Trattamento di dati sensibili: parola alle Sezioni Unite

Trattamento di dati sensibili: parola alle Sezioni Unite
Sulle corrette modalità di trattamento e comunicazione dei dati sensibili, nel rispetto dei diritti fondamentali della persona, sono chiamate a pronunciarsi le Sezioni Unite della Corte di Cassazione, evocate dalla prima sezione, con l’ordinanza interlocutoria n. 3455/2017.

In particolare, si dovrà stabilire se, nella fattispecie, la banca e la Regione abbiano violato le norme sulla privacy in occasione di un pagamento eseguito in favore di un cittadino. Questi lamentava, infatti, la diffusione di dati sensibili rivelatori del suo stato di salute, perché, nel disporre il pagamento per via telematica, la Regione, nella causale, aveva fatto riferimento alla legge n. 210/1992 (sugli indennizzi per i danni da vaccini obbligatori o da trasfusioni di sangue infetto), la stessa usata dall’istituto di credito per contraddistinguere il corrispondente movimento nell’estratto conto inviato al cliente.

Il ricorso era stato respinto dal Tribunale di Napoli, mentre la prima sezione della Corte di Cassazione, di fronte alla quale è approdata la controversia, ricorda come la Giurisprudenza sul punto non sia univoca. Con la sentenza n. 10947/2014, infatti, proprio la prima sezione aveva sanzionato una simile condotta, stabilendo il dovere di trattare i dati personali nel rispetto dei diritti fondamentali, con particolare riguardo ai dati sensibili idonei a rivelare lo stato di salute ed evidenziando la necessità di ricorrere, in tali casi, a tecniche di cifratura o a codici di identificazione idonei a renderli temporaneamente non leggibili anche a chi è autorizzato ad accedervi.

Una scelta non condivisa, tuttavia, dalla terza sezione con la sentenza n. 10280/2015, che, in un’identica fattispecie, aveva invece escluso la violazione delle norme sulla privacy. Secondo i giudici, non vi sarebbe stata la diffusione, che si configura solo quando un dato è conoscibile e messo a disposizione di soggetti indeterminati e in qualunque forma. Quanto alla banca, andava considerata la pluralità di soggetti che potevano conoscere il dato in ragione del servizio svolto, per cui non si potrebbe esigere che siano previamente identificati i soggetti a cui indirizzare la comunicazione. L’istituto di credito, inoltre, avrebbe agito nel rispetto del contratto di conto corrente, su mandato dello stesso cliente, per cui doveva riconoscersi, come previsto dal codice privacy e chiarito dalla giurisprudenza, che non è necessario alcun consenso al trattamento di dati sensibili, quando il trattamento è necessario per adempiere un obbligo di legge.

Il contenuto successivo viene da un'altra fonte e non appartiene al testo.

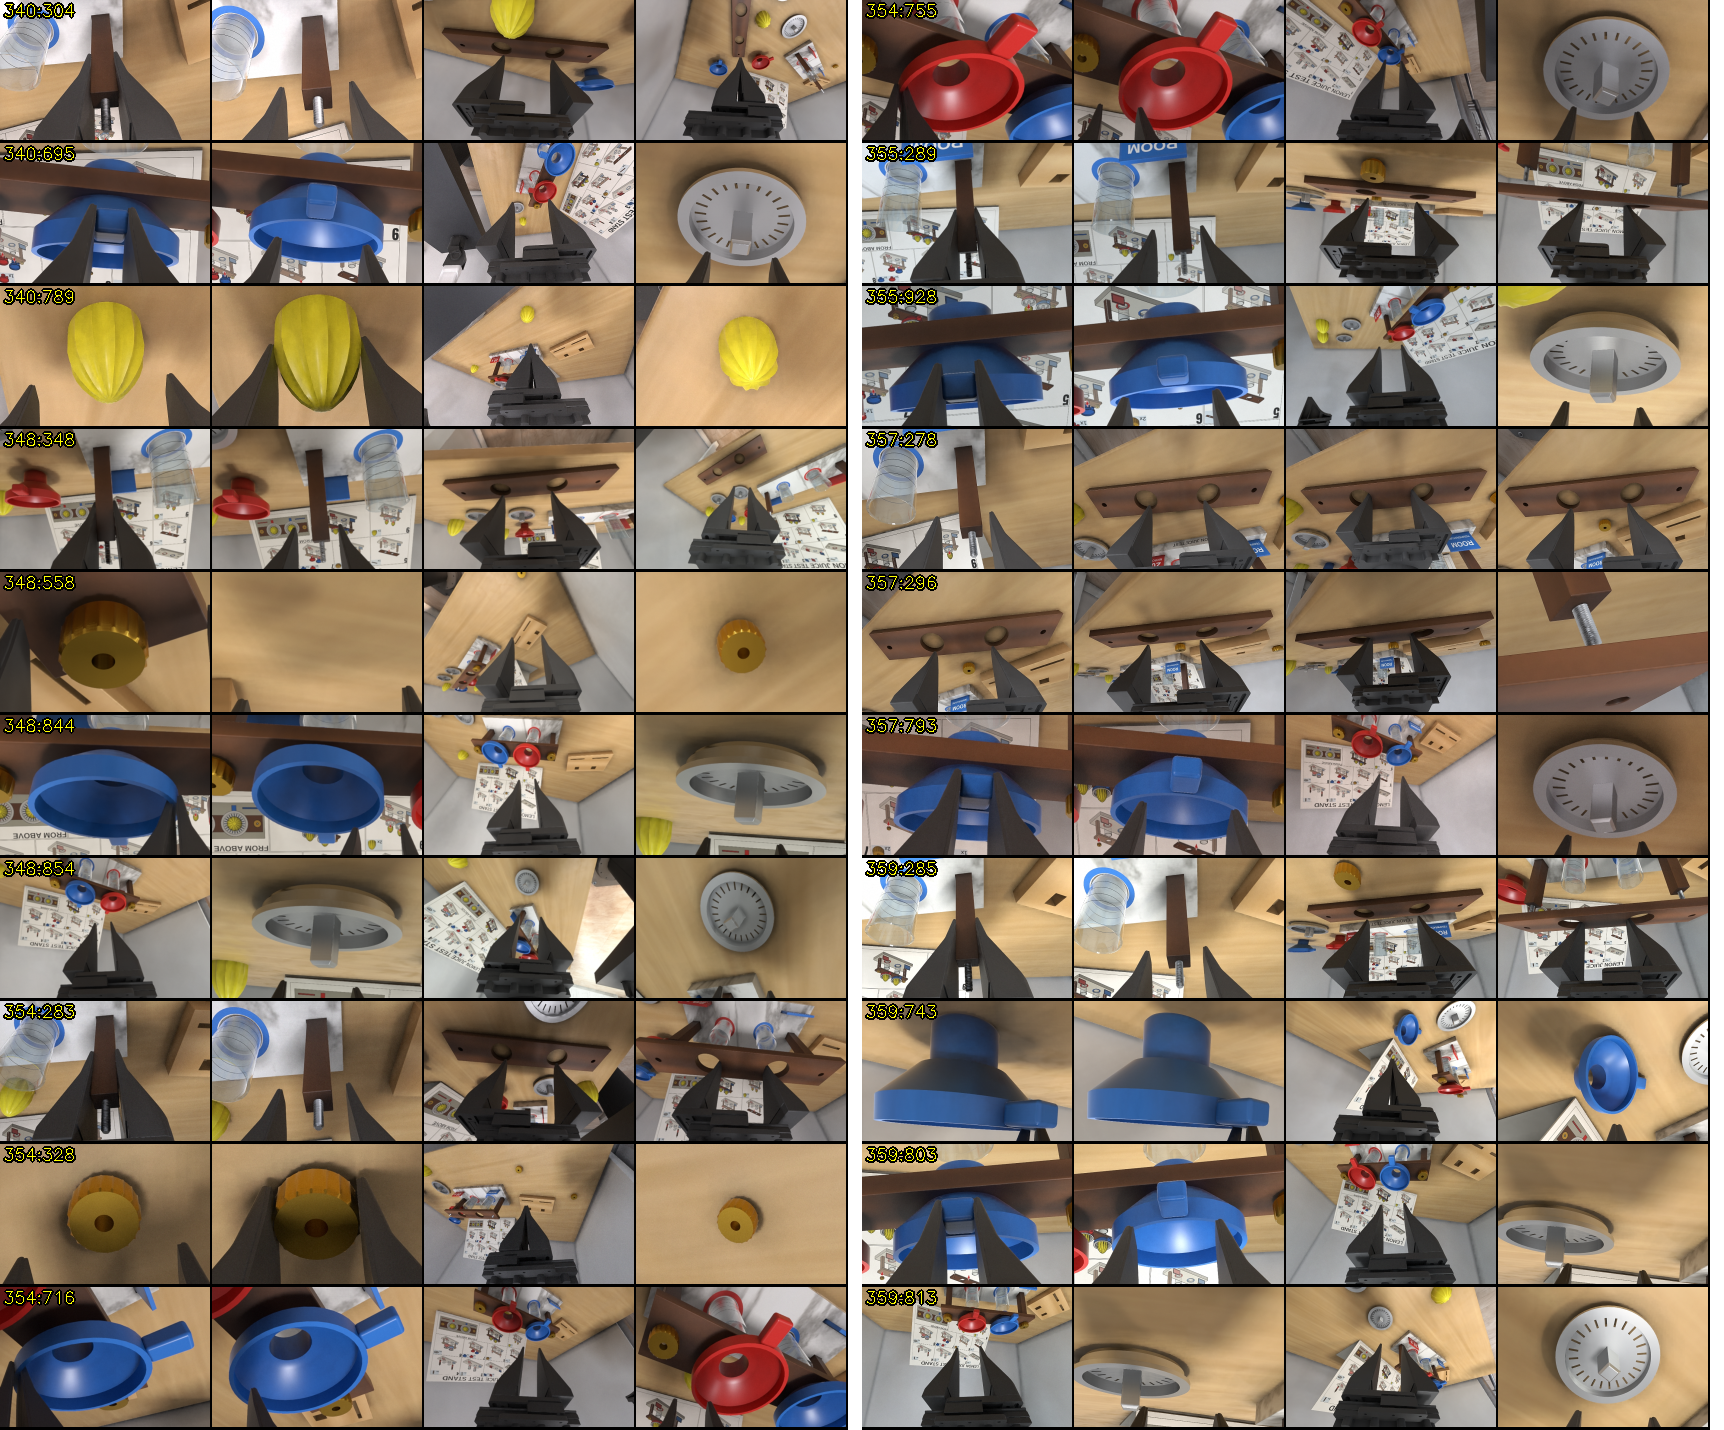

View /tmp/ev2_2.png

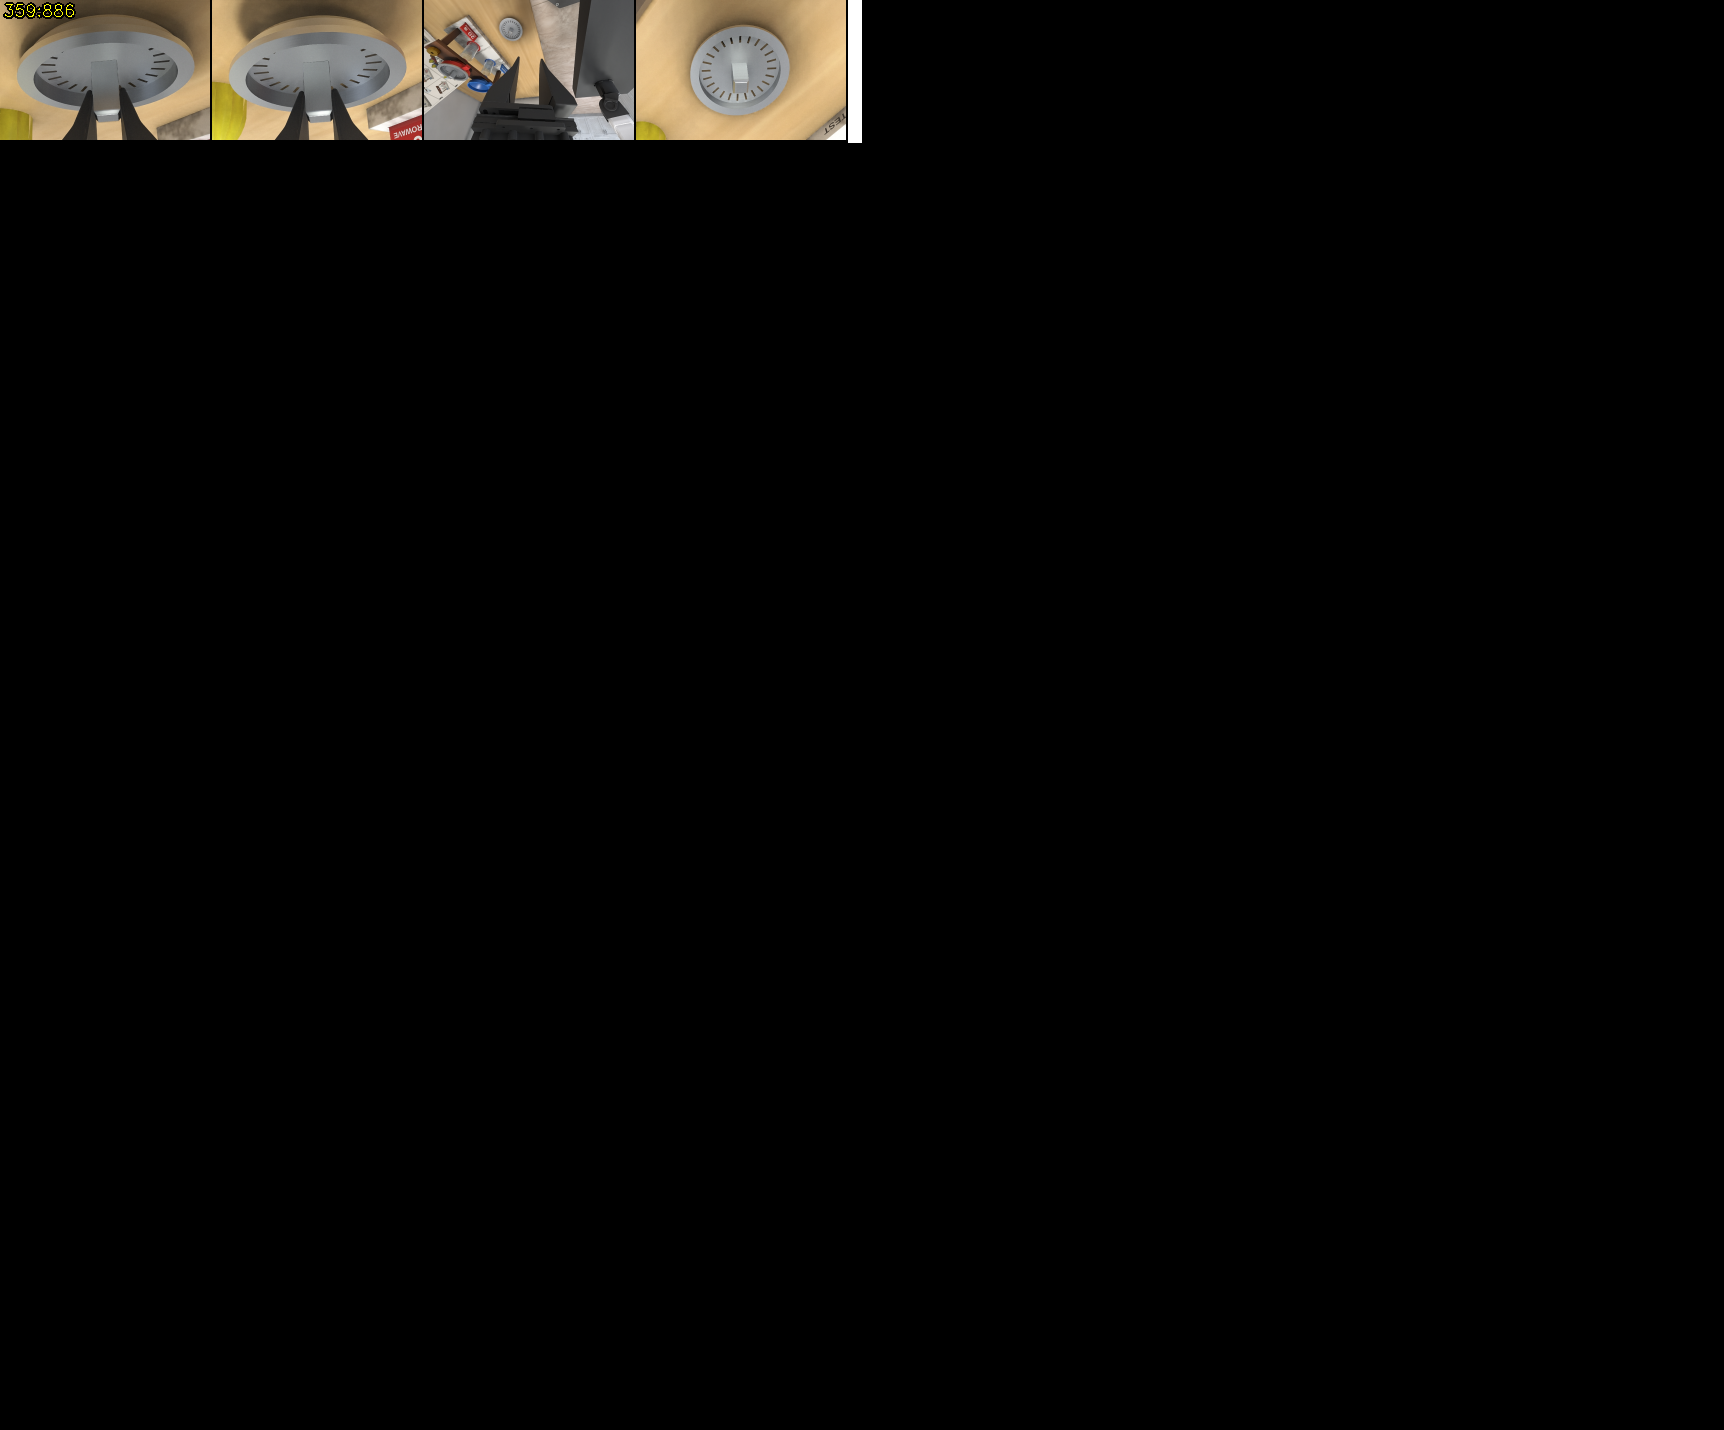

Neppure la Regione avrebbe violato le norme sulla privacy e, in particolare, l’articolo 22 che detta le regole di trattamento per gli enti pubblici, essendo questo destinato ad impedire che, attraverso la consultazione di banche dati, possano essere identificati gli interessati, ma non applicabile alla Regione che si era limitata a indicare, per ragioni di trasparenza ed efficacia dell’attività amministrativa, la causale del pagamento.